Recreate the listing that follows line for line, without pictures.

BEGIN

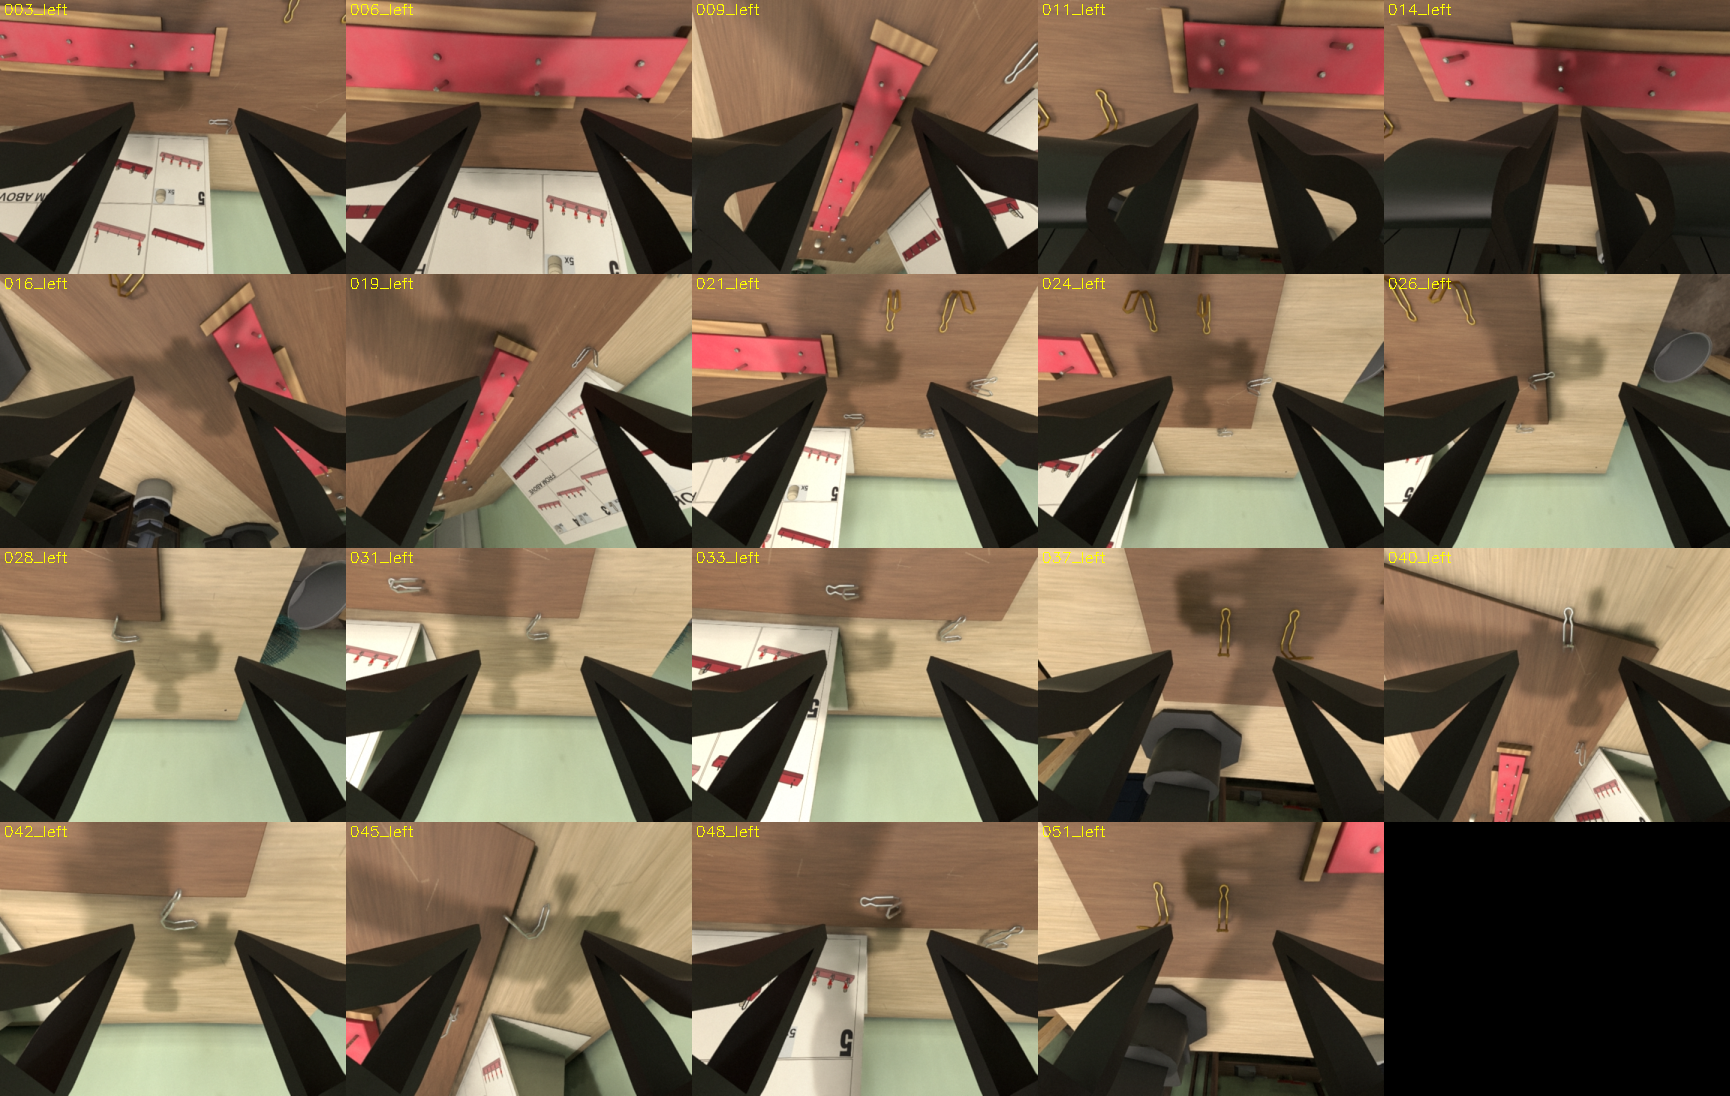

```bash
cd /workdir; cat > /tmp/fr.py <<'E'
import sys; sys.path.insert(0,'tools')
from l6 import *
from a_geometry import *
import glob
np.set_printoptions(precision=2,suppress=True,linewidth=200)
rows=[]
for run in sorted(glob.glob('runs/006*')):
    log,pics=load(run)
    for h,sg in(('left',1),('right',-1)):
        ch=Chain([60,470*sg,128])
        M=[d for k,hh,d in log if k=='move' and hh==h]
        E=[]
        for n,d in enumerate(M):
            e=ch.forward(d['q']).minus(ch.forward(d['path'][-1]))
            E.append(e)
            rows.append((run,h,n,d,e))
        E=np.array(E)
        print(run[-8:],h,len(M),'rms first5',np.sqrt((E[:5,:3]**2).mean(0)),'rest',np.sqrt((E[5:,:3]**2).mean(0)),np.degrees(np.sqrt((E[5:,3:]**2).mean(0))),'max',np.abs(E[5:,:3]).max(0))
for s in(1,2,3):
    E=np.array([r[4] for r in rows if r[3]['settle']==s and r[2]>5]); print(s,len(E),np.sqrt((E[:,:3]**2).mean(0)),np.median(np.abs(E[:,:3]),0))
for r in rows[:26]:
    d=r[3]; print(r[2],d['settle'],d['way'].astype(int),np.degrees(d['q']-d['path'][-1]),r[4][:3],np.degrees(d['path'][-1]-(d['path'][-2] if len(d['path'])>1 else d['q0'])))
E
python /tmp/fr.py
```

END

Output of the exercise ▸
```bash
cd /workdir; cat > /tmp/fr.py <<'E'
import sys; sys.path.insert(0,'tools')
from l6 import *
from a_geometry import *
import glob
np.set_printoptions(precision=2,suppress=True,linewidth=200)
rows=[]
for run in sorted(glob.glob('runs/006*')):
    log,pics=load(run)
    for h,sg in(('left',1),('right',-1)):
        ch=Chain([60,470*sg,128])
        M=[d for k,hh,d in log if k=='move' and hh==h]
        E=[]
        for n,d in enumerate(M):
            e=ch.forward(d['q']).minus(ch.forward(d['path'][-1]))
            E.append(e)
            rows.append((run,h,n,d,e))
        E=np.array(E)
        print(run[-8:],h,len(M),'rms first5',np.sqrt((E[:5,:3]**2).mean(0)),'rest',np.sqrt((E[5:,:3]**2).mean(0)),np.degrees(np.sqrt((E[5:,3:]**2).mean(0))),'max',np.abs(E[5:,:3]).max(0))
for s in(1,2,3):
    E=np.array([r[4] for r in rows if r[3]['settle']==s and r[2]>5]); print(s,len(E),np.sqrt((E[:,:3]**2).mean(0)),np.median(np.abs(E[:,:3]),0))
for r in rows[:26]:
    d=r[3]; print(r[2],d['settle'],d['way'].astype(int),np.degrees(d['q']-d['path'][-1]),r[4][:3],np.degrees(d['path'][-1]-(d['path'][-2] if len(d['path'])>1 else d['q0'])))
E
python /tmp/fr.py
```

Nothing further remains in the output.